Pascatragedi naas tersebut, pemerintah melalui Kementerian Perhubungan mengeluarkan kebijakan menaikkan tarif batas bawah untuk tiket pesawat. Kebijakan itu secara tidak langsung mengisyaratkan agar maskapai tidak jor-joran menawarkan tiket murah demi menjaring penumpang.
Kini, pemerintah menginginkan agar ada maskapai asing lainnya (selain Air Asia, red) yang melayani rute penerbangan domestik. Usulan tersebut berkaitan dengan iklim industri penerbangan di Indonesia yang kurang persaingan.

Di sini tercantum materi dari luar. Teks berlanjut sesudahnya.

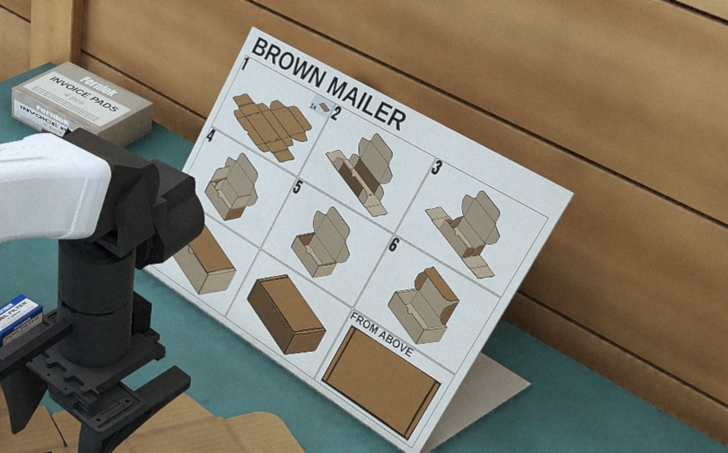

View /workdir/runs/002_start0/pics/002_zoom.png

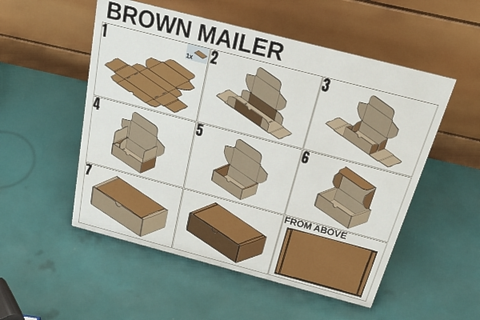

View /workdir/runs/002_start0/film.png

Setelah Garuda Indonesia bersinergi dengan Sriwijaya Air, praktis industri penerbangan rute domestik di Tanah Air hanya dikuasai oleh dua kelompok raksasa penerbangan. Garuda Indonesia Group yang menaungi empat maskapai, yaitu Garuda Indonesia, Citilink, Sriwijaya Air, dan Nam Air. Sementara Lion Group menguasai maskapai Lion Air, Batik Air, dan Wings Air.
Namun, untuk merealisasikan keinginan Jokowi tersebut tidak semudah itu. Pemerintah terlebih dahulu harus merevisi daftar negatif investasi (DNI), yakni Peraturan Presiden Nomor 44 Tahun 2016 tentang Daftar Bidang Usaha Yang Tertutup Dan Bidang Usaha Yang Terbuka Dengan Persyaratan Di Bidang Penanaman Modal.
Dalam Perpres 44/2016 ini disebutkan bahwa besaran investasi modal asing yang diperbolehkan di sektor angkutan moda udara niaga berjadwal dalam negeri maksimal sebesar 49 persen. Dengan kata lain, maskapai asing yang ingin melayani rute penerbangan domestik harus menggandeng pemilik modal nasional dan porsi kepemilikan pemodal nasional harus lebih besar dari keseluruhan pemilik modal asing (single majority).
Aturan pembatasan modal asing ini sempat dikritik oleh pemilik Air Asia, Tony Fernandes. Aturan ini dinilainya menyulitkan investor asing yang ingin membawa modal besar guna memajukan kinerja maskapai yang dimiliki.
Selain dihadang aturan DNI, dalam industri penerbangan juga ada yang namanya asas cabotage yang disepakati dunia dan tertulis dalam Pasal 7 Konvensi Chicago tahun 1994. Pasal tersebut menetapkan bahwa setiap negara mempunyai hak untuk menolak memberikan izin kepada suatu pesawat udara milik negara lain, yang bermaksud mengambil penumpang, pos, dan kargo dengan mendapat bayaran atau sewa di wilayahnya.
Alhasil asas cabotage telah diterapkan secara internasional di seluruh negara pada industri penerbangan. Dengan adanya asas cabotage ini maskapai asing tidak dapat begitu saja melayani rute domestik di Indonesia. Berbeda dengan penerbangan rute internasional yang dapat bebas dilakoni maskapai asing, seperti yang tertuang dalam Freedoms of The Air.
Jika kehadiran maskapai asing diharapkan mampu mendongkrak persaingan dan membuat maskapai domestik mau menurunkan harga jual tiketnya, maka pemerintah harus bersedia mengubah aturan mengenai porsi kepemilikan asing. Jika aturan tersebut tak diubah, maka akan sulit untuk bisa menarik maskapai asing agar mau melayani rute domestik.
Jika akhirnya pemerintah bersedia mengubah aturan porsi kepemilikan asing di industri penerbangan, maka hal tersebut menjadi alarm bagi Garuda Indonesia Group dan Lion Grup agar menyiapkan diri menghadapi kompetisi bisnis yang ketat.